Sometimes called “the Louvre of the Pebble” because of Jim Ede’s collection of found spherical stones displayed on a downstairs table in a spiral shape, Kettle’s Yard espouses a very particular mixture of “high” and “low” art, cohering into a space that is remarkably personal and idiosyncratic.

Born in 1895, Jim Ede was an artist, writer and lecturer who worked as a curator at the Tate in the 1920s and 1930s. He and his wife purchased the original group of cottages that became Kettle’s Yard in 1957. An extension was added in 1970, designed by David Owers and Leslie Martin.

When he spoke about the project of Kettle’s Yard, Ede referenced the artist friends who inspired him, not just with their art but with the way they lived: Ben and Winifred Nicholson, Christopher Wood, David Jones and others. He called Kettle’s Yard a “way of life” rather than an art gallery.

From the beginning, the house was open to visitors each afternoon, most of whom were students at the University of Cambridge. Each autumn, the Edes loaned works from their collection to students to hang in their rooms, a tradition that continues today. The house was given to the university in 1966, though the Edes continued to live there another seven years before retiring to Edinburgh.

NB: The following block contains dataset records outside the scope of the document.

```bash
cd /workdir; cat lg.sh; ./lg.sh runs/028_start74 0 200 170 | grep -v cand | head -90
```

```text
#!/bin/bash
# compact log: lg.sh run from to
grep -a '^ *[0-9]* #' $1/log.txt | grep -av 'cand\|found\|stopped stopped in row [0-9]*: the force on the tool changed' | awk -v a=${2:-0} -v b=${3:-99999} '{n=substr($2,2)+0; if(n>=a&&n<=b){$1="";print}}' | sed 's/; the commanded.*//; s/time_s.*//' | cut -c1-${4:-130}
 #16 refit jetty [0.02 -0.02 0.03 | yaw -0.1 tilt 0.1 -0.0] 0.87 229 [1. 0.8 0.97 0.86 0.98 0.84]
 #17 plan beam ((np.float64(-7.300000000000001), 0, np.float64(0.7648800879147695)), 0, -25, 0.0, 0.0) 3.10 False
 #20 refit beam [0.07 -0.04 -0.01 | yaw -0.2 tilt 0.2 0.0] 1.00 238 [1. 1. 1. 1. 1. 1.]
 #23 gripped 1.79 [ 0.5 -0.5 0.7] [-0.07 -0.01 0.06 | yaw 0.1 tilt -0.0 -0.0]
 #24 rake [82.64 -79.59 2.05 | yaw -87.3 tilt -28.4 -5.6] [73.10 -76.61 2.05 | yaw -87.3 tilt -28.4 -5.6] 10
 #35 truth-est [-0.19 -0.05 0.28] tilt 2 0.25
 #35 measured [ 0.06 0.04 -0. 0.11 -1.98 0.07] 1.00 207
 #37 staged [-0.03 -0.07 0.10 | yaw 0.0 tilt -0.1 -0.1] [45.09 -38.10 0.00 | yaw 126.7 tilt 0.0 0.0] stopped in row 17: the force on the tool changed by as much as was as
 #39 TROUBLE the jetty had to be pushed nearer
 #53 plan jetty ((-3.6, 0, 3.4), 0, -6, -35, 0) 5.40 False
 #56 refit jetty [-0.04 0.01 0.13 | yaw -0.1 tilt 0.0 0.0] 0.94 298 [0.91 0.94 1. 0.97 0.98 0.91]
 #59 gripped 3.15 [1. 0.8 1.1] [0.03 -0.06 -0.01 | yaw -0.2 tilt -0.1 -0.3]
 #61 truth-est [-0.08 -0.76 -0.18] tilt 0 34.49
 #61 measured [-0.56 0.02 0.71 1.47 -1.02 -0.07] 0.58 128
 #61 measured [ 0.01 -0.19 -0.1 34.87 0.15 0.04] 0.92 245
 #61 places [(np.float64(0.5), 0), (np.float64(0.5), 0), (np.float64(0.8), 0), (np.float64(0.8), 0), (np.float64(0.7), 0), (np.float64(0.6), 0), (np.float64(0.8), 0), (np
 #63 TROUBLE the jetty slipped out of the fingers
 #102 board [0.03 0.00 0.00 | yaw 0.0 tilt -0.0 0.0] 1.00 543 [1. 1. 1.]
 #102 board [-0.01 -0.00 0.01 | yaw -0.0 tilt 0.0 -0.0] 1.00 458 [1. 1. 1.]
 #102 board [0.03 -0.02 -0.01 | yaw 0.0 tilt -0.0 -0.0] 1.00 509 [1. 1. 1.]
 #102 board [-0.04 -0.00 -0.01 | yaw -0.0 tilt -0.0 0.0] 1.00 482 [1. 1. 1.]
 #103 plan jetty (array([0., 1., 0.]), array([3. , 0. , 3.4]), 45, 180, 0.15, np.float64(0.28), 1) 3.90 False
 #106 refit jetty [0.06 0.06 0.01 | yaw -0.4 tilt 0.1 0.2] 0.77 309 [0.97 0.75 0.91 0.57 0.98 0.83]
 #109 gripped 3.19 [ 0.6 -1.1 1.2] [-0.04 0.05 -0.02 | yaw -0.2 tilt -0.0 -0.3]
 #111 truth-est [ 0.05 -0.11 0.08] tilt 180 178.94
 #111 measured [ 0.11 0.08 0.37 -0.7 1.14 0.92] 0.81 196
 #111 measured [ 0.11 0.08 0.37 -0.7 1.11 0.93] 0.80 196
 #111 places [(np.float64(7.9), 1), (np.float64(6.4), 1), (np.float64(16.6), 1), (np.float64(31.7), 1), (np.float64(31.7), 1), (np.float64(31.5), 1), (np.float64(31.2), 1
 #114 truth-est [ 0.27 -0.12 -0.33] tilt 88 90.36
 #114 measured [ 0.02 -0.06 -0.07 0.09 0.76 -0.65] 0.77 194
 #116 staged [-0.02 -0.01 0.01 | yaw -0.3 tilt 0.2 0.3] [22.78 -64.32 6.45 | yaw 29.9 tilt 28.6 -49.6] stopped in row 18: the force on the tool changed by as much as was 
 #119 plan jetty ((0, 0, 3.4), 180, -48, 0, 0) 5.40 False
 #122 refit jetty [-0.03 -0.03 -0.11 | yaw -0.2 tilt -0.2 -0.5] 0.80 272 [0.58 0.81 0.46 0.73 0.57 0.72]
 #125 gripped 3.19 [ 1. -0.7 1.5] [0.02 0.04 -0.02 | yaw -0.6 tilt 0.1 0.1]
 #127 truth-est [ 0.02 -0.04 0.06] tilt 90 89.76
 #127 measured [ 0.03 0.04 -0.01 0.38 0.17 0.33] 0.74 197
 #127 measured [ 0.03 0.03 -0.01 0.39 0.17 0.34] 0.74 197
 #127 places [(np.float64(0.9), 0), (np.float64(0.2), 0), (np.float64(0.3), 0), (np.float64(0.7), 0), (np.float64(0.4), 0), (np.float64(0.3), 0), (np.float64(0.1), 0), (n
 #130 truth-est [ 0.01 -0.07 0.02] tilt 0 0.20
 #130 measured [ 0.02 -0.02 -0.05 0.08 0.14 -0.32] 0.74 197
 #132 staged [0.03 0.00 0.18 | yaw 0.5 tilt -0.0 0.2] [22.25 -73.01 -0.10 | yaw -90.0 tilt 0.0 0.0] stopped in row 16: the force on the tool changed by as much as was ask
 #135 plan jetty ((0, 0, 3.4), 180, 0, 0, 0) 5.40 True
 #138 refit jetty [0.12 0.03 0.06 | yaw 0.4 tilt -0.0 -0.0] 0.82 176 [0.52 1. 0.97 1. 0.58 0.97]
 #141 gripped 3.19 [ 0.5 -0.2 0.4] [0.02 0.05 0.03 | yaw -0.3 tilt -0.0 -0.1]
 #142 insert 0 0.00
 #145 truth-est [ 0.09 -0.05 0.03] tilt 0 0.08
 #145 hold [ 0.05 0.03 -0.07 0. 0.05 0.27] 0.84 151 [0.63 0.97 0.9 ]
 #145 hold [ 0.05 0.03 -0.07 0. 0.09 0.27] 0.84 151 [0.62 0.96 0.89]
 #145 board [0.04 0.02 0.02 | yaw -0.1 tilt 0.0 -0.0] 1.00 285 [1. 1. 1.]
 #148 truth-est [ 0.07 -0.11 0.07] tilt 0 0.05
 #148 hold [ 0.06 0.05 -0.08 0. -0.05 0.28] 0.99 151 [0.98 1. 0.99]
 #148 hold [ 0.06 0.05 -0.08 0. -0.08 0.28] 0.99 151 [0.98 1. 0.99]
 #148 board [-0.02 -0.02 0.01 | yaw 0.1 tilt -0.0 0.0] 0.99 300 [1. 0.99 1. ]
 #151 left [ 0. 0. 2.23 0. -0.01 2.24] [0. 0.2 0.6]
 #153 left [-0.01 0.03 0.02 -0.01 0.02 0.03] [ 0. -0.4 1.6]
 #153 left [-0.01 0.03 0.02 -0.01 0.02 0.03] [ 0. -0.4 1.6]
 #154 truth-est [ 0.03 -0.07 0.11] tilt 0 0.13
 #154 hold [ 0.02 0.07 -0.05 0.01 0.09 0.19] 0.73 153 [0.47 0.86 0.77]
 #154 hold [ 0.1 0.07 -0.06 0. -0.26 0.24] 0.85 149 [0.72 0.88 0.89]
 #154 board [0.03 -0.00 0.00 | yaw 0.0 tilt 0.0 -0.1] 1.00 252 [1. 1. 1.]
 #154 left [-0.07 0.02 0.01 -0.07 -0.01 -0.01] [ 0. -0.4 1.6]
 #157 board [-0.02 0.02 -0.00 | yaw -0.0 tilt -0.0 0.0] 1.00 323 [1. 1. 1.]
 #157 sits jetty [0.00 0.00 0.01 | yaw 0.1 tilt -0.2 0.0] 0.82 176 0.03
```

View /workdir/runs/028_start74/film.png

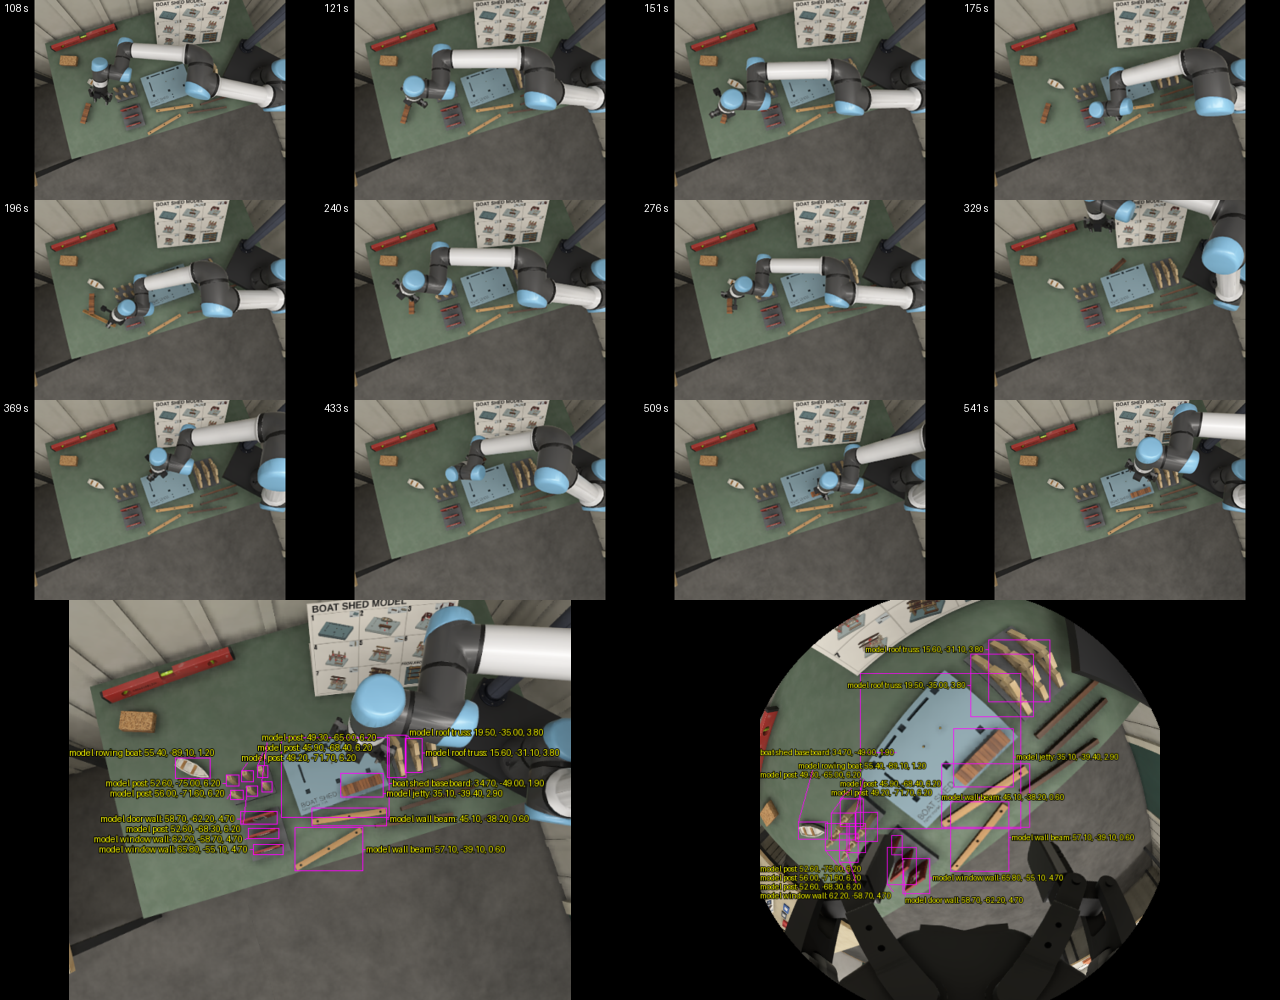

Jim Ede’s collection of found spherical stones displayed on a table in a spiral shape
Jim Ede’s collection of found spherical stones displayed on a table in a spiral shape © Paul Allitt
brick home and smaller buildings with a church steeple on the horizon
Kettle’s Yard exterior

The house was a radical statement about living alongside beauty. Curating one’s home now feels mainstream, particularly within a certain Instagram set of aesthetically minded consumers. But the Edes’ dual intention of enjoying it privately and sharing it with visitors was not. Kettle’s Yard is filled with Modernist works by the likes of Joan Miró, Constantin Brâncuși, Barbara Hepworth and many others, alongside found objects: feathers and shells, drawings by the Edes’ grandchildren, vintage objects and furniture.

The aesthetic of Kettle’s Yard has become trendy among young people who cannot afford to buy houses or high-value artworks, but fill their rented flats with dried reeds and old plates and chairs from charity shops. Though it was a characterful choice for the Edes to live in a series of slanting rooms with chalky white walls and used furniture, it is now the rather less romantic default for anyone following their path into a career in art or academia.

This reality doesn’t take away from the nobility of the Edes’ ethos: the desire to share space with beautiful things, not because they are expensive or prestigious but because they speak to the soul. Jim Ede wanted to create a place “where an informality might infuse an underlying formality”. The seriousness, or formality, with which he curated and beheld his world makes Kettle’s Yard feel rather monastic to me. It is a space built on a belief system so deeply held that I am moved to silence whenever I am there, wandering among all of the tiny little things that made Jim Ede’s heart sing.